BASIC Computer Games
- Cover of the 1973 edition
- Author: David H. Ahl
- Cover artist: Bob Barner
- Subject: Computer programming
- Publication date: 1973

= BASIC Computer Games =

1973 book of computer programs

BASIC Computer Games is a compilation of type-in computer games in the BASIC programming language collected by David H. Ahl. Some of the games were written or modified by Ahl as well. Among its better-known games are Hamurabi and Super Star Trek.

Originally published by DEC in 1973 as 101 BASIC Computer Games, the book was so popular that it had two more printing runs, the last in March 1975. The programs in these books were mostly written in the BASIC dialect found on Digital's minicomputers, although some could not be converted and appeared in different dialects like Dartmouth BASIC.

In 1974, Ahl left DEC. He purchased the rights to the book and republished it under the new name. With the release of the first microcomputers, and Microsoft BASIC soon after, the collection added several new games, removed some, and those that remained from the original were ported to this dialect. By the early 1980s, with tens of millions of home computers in the market, it had become the first computer book to sell a million copies.

== History ==
Around 1971, Ahl ported two popular early mainframe games from DEC's FOCAL language to BASIC: Hamurabi and Lunar Lander. He published the BASIC versions in DEC's educational newsletter, EDU, which he edited. Their popularity was such that he called for more submissions for future editions of the newsletter, and quickly gathered many, with a considerable group of them coming from high school students.

The wide availability of BASIC on various platforms, notably the Data General Nova and HP 2100 series, led to considerable porting effort to and from the DEC platform. In July 1973, Ahl published a selection of these submissions as 101 BASIC Computer Games, which quickly sold out. This led to two further printing runs in April 1974 and March 1975. Ahl later noted that number "was far more books than there were computers around, so people were buying three, four, five of them for each computer."
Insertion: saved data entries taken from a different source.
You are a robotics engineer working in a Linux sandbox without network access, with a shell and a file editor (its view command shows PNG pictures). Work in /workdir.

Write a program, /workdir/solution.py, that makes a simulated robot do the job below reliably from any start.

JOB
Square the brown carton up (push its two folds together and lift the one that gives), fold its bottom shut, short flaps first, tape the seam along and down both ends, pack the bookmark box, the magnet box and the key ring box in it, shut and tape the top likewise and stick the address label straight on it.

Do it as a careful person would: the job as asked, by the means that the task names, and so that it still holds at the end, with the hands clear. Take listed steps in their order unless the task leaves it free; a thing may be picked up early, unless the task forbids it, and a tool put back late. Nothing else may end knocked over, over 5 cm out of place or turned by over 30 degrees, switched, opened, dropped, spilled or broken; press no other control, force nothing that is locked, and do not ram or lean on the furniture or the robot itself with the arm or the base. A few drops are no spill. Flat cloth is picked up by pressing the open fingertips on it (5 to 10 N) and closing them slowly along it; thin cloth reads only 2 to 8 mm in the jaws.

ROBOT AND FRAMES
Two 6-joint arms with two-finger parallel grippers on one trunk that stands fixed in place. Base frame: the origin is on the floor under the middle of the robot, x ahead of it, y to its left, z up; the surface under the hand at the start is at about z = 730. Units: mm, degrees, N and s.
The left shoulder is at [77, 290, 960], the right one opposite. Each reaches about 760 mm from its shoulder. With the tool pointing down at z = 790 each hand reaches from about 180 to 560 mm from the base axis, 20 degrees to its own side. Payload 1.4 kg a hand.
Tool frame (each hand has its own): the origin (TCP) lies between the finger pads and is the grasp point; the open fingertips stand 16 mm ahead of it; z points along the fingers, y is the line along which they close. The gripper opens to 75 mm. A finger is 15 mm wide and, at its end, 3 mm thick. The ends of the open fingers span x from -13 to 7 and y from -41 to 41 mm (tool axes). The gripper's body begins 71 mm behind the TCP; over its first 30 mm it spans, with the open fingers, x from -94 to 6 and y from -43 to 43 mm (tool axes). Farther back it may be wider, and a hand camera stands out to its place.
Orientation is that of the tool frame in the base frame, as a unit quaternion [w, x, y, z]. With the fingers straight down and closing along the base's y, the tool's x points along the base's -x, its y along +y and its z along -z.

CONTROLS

In 1974, Ahl left DEC to start Creative Computing magazine. The next year saw the launch of the first microcomputers and 101 became quite popular with the owners of these machines. The release of the "1977 Trinity" machines (Apple II, Commodore PET, and TRS-80) was soon followed by a great many new competing microcomputer platforms featuring BASIC, along with the userbase to go with them, and demand for the book led to a second edition in 1978. This version removed non-DEC games, replaced them with some of the many submissions he had over the years, and ported those that remained into MS-BASIC format. By 1979, it had sold over 1 million copies, the first computer book to do so.

Sales remained strong for years, and spawned similar collections in More Basic Computer Games (1979), and Big Computer Games (1984) and Basic Computer Adventures (1984), with translations into six languages.

==Games==
- Chomp
- Civil War
- Hexapawn
- Hammurabi (based on The Sumer Game by Doug Dyment)
- Nim
- Super Star Trek

==Reception==
The first version, 101 went into a second printing and eventually sold 10,000 copies. Ahl later noted that “was far more books than there were computers around, so people were buying three, four, five of them for each computer.”

The second version, BASIC, was re-printed many times and was the first computer book to sell a million copies. Harry McCracken called it "The single most influential book of the BASIC era".

== Legacy ==
Using Vintage Basic, the games can be run on Microsoft Windows, macOS, and Linux. The source code for the book is provided (with permission of David H Ahl) on the Vintage Basic's Basic Computer Games page.

A Microsoft Windows machine with the GW-BASIC interpreter can also run the games.

The games are also compilable and playable with the Microsoft Small Basic development environment for children. Computer Science for Kids has released a 2010 Small Basic Edition of the classic Basic Computer Games book called Basic Computer Games: Small Basic Edition.

A project started on GitHub in 2021 to port the games in these books to modern languages.

Program listings from the second ("microcomputer") edition, and from More Basic Computer Games, can be run by the open-source Brassica interpreter in R or Python.

With the BASIC to Javascript compiler, the original 101 games can be run in a web browser.